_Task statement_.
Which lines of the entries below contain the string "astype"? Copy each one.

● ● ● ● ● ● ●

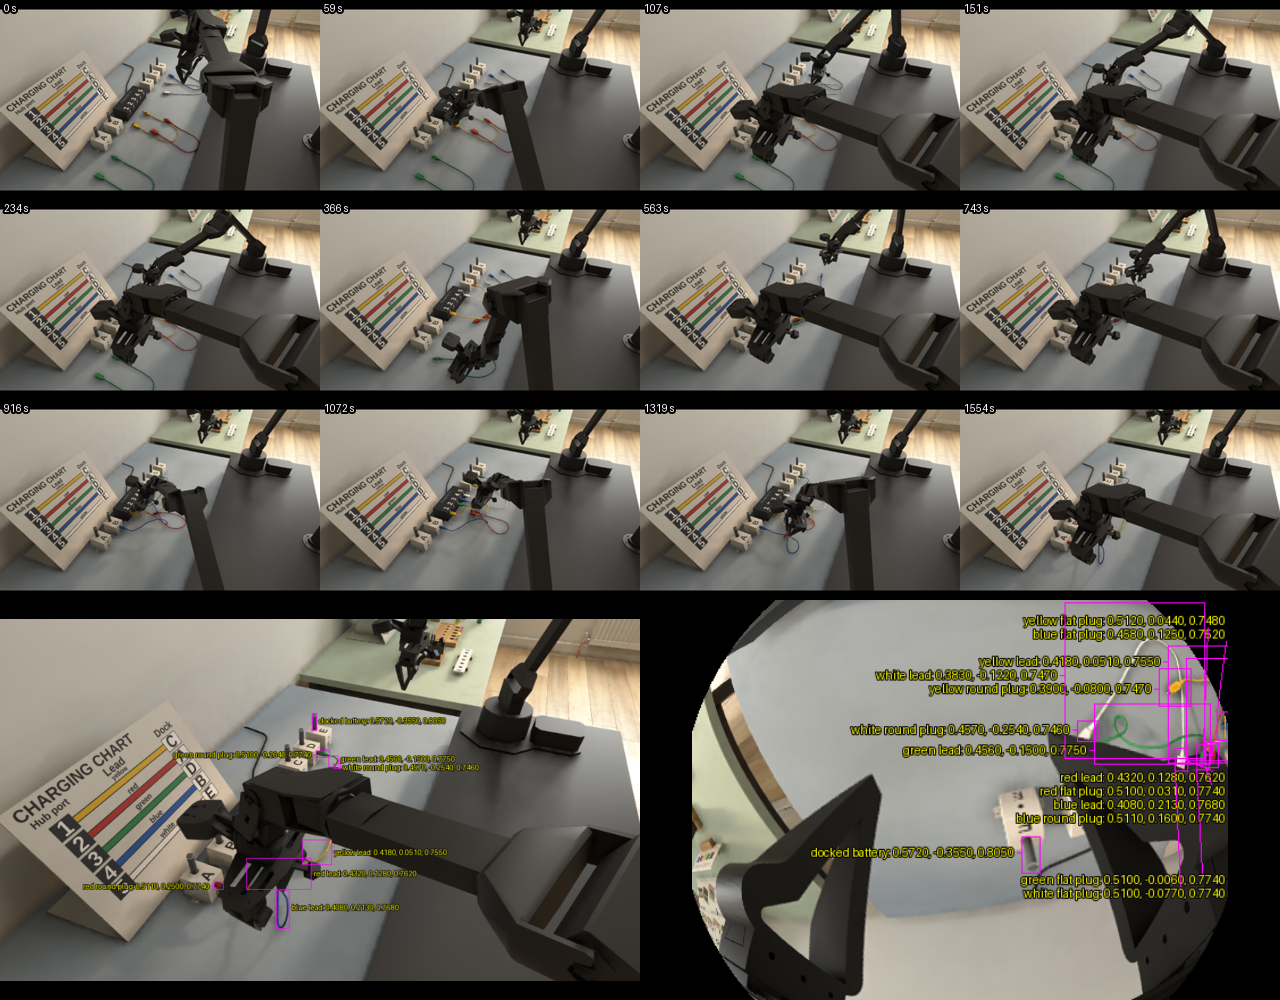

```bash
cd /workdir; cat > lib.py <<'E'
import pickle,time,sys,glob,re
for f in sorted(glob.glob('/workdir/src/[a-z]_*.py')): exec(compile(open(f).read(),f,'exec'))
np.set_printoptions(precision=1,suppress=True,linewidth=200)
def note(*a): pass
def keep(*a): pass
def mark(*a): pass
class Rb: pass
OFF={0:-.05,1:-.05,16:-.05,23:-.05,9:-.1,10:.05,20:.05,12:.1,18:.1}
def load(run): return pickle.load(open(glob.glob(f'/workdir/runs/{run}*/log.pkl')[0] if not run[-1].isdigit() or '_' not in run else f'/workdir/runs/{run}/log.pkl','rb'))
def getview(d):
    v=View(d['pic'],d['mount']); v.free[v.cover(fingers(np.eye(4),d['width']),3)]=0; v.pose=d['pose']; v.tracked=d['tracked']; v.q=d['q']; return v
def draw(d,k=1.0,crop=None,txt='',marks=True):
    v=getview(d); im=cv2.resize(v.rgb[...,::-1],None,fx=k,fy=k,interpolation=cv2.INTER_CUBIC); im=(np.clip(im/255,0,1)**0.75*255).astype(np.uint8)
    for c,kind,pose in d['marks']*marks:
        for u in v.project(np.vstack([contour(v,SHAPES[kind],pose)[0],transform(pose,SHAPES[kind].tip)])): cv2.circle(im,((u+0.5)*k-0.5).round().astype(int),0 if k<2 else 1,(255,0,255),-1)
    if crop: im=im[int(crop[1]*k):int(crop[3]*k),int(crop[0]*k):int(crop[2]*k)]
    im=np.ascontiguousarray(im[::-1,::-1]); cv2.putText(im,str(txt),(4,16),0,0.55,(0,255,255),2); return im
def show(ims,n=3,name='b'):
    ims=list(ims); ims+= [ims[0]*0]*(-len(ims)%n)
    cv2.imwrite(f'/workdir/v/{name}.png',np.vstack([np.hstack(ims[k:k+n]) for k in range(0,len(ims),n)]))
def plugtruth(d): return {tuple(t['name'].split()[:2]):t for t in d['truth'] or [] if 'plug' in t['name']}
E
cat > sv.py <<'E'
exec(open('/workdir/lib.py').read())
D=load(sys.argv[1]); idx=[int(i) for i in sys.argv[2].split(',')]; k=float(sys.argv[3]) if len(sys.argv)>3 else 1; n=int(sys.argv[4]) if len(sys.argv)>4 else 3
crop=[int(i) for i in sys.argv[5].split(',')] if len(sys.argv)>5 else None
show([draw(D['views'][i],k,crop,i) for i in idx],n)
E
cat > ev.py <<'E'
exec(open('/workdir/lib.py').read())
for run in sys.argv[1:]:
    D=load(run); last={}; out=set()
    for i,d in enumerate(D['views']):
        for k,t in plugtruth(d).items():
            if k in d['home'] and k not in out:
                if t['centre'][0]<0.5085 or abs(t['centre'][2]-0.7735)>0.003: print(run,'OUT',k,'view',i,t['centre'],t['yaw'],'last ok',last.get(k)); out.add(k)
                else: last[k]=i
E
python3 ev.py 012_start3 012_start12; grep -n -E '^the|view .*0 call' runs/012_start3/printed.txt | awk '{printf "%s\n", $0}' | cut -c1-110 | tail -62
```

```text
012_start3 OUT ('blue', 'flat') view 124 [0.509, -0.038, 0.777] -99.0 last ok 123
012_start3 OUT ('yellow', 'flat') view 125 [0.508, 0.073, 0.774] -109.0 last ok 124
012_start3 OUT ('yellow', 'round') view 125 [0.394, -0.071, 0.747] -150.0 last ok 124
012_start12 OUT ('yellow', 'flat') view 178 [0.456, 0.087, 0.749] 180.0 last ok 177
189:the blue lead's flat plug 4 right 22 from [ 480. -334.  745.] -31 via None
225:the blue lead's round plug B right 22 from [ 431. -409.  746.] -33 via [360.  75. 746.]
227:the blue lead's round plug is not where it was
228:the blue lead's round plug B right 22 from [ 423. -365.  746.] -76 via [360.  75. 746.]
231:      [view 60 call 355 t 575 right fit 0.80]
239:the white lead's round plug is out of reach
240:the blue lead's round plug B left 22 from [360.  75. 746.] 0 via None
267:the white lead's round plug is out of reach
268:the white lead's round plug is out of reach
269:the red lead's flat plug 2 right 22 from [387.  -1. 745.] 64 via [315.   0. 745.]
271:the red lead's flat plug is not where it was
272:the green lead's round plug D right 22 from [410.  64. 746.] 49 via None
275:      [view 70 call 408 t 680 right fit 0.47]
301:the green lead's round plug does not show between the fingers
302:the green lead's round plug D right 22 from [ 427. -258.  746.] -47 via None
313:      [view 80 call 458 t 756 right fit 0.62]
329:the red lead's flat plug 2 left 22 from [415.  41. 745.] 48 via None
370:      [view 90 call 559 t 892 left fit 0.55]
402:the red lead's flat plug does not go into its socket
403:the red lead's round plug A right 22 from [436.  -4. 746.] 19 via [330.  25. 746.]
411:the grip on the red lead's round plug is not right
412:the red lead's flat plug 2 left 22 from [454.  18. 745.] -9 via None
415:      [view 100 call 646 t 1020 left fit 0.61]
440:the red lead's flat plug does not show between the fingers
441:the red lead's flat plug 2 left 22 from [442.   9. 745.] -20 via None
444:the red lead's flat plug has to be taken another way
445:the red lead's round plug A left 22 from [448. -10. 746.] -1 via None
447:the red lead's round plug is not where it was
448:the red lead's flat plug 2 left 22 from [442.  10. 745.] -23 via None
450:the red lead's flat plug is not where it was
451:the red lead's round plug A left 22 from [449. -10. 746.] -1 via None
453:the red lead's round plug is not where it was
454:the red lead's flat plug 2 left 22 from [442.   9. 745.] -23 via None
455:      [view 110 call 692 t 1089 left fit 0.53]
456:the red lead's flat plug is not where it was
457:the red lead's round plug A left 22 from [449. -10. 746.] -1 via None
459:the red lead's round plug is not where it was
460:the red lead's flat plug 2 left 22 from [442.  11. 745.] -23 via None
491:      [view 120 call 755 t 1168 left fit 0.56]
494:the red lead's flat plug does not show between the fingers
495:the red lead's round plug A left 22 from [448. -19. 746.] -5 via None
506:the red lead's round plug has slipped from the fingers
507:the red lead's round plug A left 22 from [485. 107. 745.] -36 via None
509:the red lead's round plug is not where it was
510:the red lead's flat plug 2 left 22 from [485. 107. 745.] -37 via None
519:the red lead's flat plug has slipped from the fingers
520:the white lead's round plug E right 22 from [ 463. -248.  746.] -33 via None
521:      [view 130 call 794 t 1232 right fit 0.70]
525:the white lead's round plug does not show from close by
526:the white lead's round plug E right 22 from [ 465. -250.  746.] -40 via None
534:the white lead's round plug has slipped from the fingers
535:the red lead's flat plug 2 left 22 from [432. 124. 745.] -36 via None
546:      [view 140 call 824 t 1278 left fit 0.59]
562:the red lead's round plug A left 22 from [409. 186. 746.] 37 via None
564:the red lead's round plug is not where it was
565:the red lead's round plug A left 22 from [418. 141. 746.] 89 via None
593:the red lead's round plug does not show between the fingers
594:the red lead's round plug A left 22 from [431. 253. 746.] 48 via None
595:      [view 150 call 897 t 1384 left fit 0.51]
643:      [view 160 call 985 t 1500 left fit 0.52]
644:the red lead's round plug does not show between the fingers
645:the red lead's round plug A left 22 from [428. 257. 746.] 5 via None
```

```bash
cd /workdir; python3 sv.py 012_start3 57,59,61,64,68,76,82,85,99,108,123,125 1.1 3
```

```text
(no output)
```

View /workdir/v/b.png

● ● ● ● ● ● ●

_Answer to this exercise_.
    v=getview(d); im=cv2.resize(v.rgb[...,::-1],None,fx=k,fy=k,interpolation=cv2.INTER_CUBIC); im=(np.clip(im/255,0,1)**0.75*255).astype(np.uint8)
        for u in v.project(np.vstack([contour(v,SHAPES[kind],pose)[0],transform(pose,SHAPES[kind].tip)])): cv2.circle(im,((u+0.5)*k-0.5).round().astype(int),0 if k<2 else 1,(255,0,255),-1)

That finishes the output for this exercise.